"Change is the law of life and those who look only to the past or present are certain to miss the future.” — John F. Kennedy
Digital transformation is the process of using digital technologies to create new — or modify existing — business processes, culture, and customer experiences to meet ever-changing business needs and dynamic market requirements.
The Future Arrived Sooner than Expected
For many years, companies around the globe have been gradually evolving their businesses with deliberately planned steps towards digital transformation which were meant to be implemented over time.

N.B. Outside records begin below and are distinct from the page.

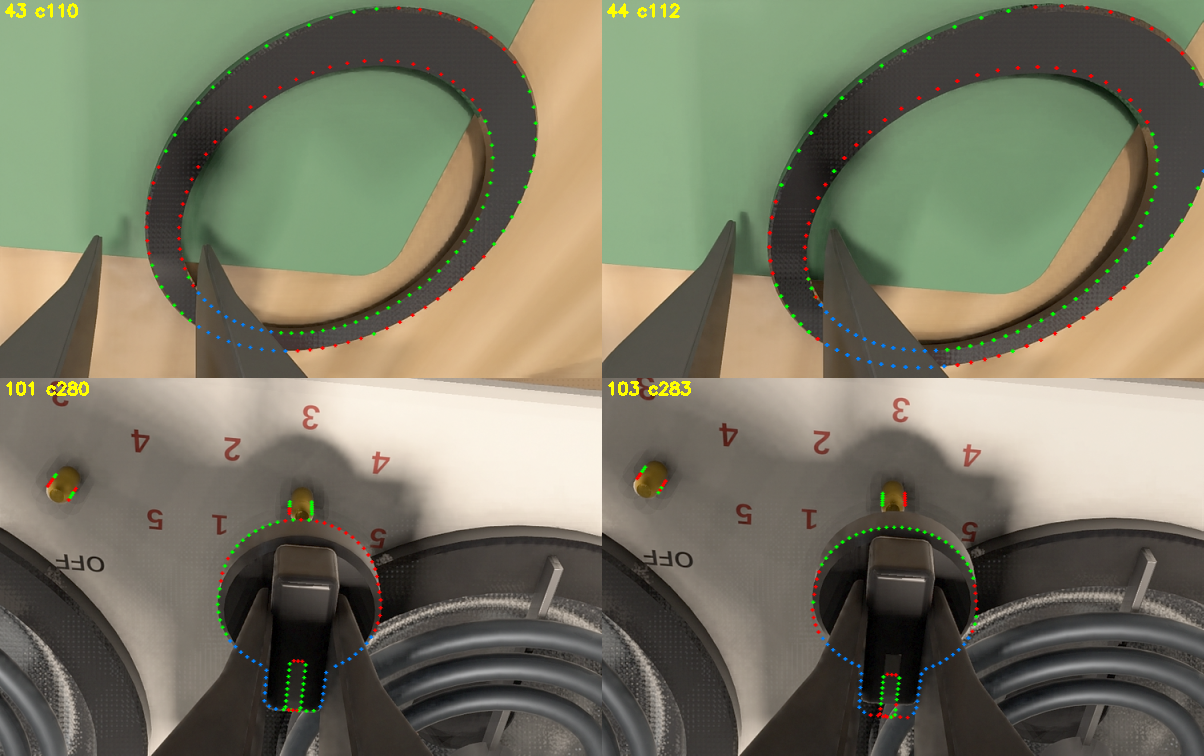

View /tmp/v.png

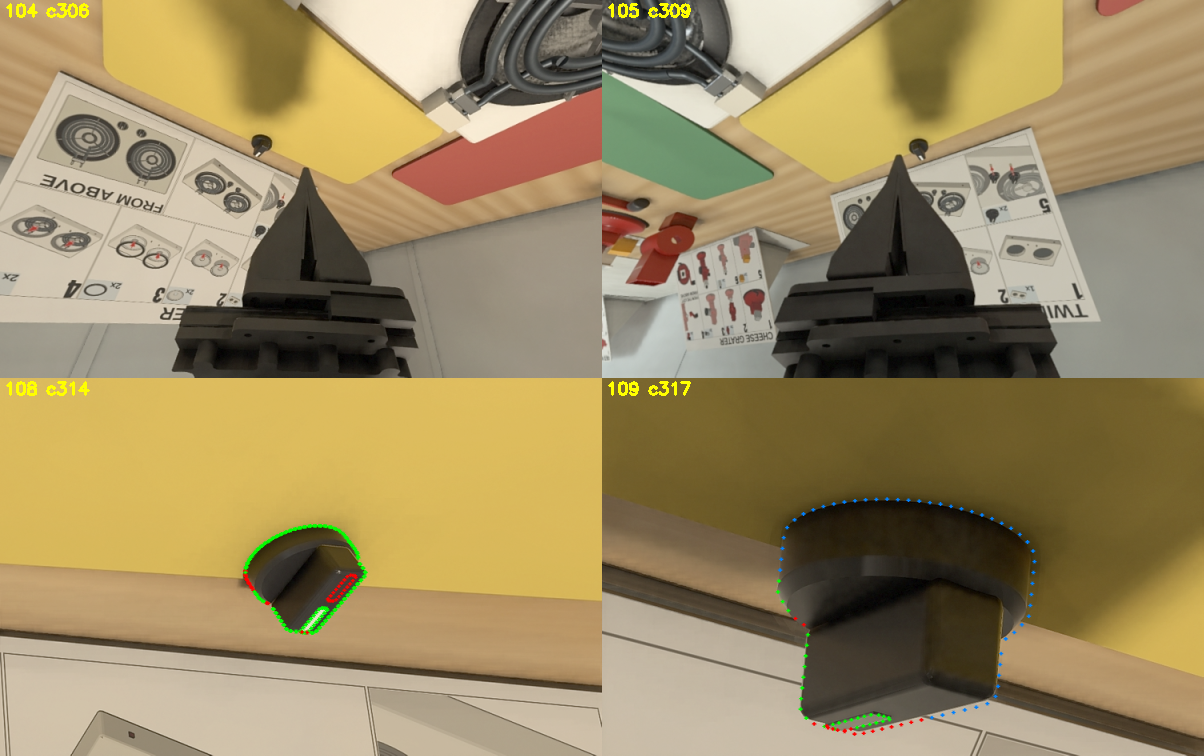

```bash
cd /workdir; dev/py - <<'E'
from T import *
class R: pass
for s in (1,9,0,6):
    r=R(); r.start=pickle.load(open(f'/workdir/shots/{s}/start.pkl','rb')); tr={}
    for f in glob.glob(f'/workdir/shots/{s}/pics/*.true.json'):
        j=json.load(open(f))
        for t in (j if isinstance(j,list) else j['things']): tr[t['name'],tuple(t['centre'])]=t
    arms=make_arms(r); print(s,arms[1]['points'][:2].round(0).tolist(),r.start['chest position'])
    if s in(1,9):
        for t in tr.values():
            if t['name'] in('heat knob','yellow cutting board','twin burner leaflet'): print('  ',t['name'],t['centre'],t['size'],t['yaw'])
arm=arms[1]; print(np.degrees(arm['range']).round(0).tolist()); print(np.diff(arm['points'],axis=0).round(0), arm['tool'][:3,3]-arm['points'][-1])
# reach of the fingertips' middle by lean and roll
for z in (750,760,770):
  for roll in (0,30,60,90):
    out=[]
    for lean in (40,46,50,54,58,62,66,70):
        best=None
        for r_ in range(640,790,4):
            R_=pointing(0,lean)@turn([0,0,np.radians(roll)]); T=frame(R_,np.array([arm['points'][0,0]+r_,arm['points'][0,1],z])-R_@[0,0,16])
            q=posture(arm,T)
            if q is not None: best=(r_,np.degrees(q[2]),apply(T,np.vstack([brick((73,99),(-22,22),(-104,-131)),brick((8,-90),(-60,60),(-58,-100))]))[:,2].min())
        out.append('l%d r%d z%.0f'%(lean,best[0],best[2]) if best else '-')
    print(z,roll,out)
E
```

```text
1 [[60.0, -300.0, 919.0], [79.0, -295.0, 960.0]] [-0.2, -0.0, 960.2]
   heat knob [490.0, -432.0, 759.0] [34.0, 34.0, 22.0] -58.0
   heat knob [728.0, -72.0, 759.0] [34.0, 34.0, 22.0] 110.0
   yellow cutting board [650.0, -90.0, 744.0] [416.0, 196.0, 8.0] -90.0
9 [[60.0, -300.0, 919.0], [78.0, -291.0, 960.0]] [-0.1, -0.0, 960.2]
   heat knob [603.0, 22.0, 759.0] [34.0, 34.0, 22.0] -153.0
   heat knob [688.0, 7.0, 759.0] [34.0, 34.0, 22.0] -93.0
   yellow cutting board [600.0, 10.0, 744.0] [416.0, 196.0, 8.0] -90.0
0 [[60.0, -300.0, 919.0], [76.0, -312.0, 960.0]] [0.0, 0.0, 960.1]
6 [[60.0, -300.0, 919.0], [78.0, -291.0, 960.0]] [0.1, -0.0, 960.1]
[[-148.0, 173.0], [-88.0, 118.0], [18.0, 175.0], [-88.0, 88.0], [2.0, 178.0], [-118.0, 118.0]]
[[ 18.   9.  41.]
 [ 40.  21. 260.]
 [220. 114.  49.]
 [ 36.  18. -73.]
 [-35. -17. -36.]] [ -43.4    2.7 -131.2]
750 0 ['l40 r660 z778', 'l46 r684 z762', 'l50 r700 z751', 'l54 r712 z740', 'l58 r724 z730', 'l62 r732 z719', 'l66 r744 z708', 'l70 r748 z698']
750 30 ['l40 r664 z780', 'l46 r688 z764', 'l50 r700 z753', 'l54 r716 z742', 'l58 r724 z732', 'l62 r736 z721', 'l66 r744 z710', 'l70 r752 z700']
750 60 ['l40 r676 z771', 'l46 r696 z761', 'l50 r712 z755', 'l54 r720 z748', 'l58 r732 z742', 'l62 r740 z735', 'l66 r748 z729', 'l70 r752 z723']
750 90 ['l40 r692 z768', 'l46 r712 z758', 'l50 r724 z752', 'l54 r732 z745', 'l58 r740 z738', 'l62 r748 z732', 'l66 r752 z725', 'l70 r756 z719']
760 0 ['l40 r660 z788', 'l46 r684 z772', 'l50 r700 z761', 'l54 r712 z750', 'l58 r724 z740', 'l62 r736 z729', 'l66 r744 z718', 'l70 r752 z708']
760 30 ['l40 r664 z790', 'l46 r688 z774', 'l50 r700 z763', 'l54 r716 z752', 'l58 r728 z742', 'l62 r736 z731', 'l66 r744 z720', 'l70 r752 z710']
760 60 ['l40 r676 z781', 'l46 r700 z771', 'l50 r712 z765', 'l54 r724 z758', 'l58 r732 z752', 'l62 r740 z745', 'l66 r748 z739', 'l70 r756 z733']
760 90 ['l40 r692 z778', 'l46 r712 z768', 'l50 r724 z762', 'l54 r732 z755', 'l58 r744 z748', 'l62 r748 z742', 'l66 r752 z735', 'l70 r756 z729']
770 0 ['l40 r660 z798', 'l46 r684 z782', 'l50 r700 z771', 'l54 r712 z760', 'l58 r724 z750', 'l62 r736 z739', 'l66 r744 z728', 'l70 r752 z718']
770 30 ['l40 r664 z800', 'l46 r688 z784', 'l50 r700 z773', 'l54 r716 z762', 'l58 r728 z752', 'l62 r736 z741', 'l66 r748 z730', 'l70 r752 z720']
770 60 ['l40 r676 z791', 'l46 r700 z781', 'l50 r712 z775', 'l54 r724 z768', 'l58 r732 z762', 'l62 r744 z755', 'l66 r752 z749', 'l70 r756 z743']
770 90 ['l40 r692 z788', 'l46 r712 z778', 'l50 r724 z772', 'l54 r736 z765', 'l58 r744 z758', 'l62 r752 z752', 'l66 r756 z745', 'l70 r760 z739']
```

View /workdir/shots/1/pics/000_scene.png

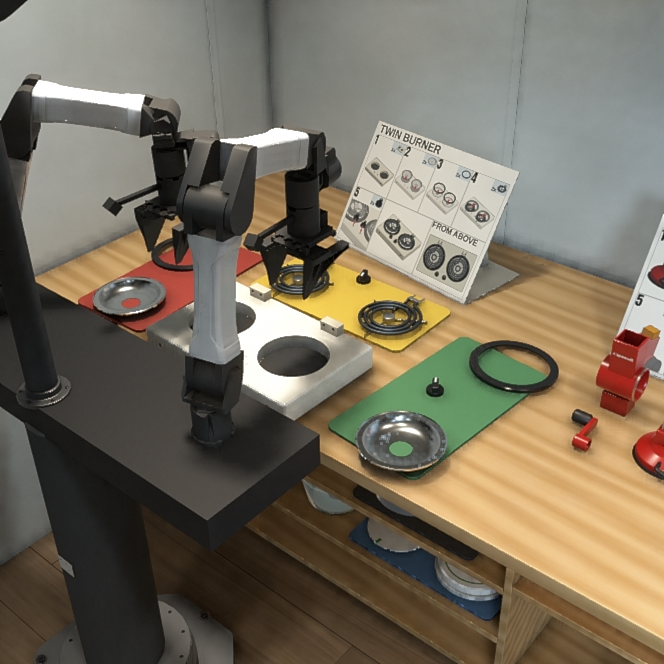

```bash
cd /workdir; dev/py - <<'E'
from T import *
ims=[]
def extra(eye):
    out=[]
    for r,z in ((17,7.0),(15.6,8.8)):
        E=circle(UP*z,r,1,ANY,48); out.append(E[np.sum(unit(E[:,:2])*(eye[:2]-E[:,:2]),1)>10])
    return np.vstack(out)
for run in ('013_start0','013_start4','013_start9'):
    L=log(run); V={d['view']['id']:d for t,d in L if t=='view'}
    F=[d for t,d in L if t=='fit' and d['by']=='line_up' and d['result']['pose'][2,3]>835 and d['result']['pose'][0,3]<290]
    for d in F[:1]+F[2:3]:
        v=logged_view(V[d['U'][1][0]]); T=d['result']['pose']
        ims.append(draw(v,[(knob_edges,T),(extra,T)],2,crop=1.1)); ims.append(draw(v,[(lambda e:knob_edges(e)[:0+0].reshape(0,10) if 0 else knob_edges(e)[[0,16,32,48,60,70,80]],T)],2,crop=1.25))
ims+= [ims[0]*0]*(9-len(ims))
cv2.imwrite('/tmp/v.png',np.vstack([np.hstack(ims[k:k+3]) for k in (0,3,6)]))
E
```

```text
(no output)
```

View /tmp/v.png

Then, the COVID-19 pandemic began.
Suddenly, those carefully laid plans became condensed into weeks or days as lock-downs forced companies to enable remote work, distributed collaboration, software automation and more, long before they intended to.
“68% of global enterprise decision makers say the pandemic sped up their digital transformation ‘a great deal.’ – Twilio Covid-19 Digital Engagement Report.
Because of this, the urgency for digital transformation shifted from a proactive initiative to a vital operation that’s necessary for building market resilience, enabling innovation and maintaining competitiveness in the face of uncertain market dynamics.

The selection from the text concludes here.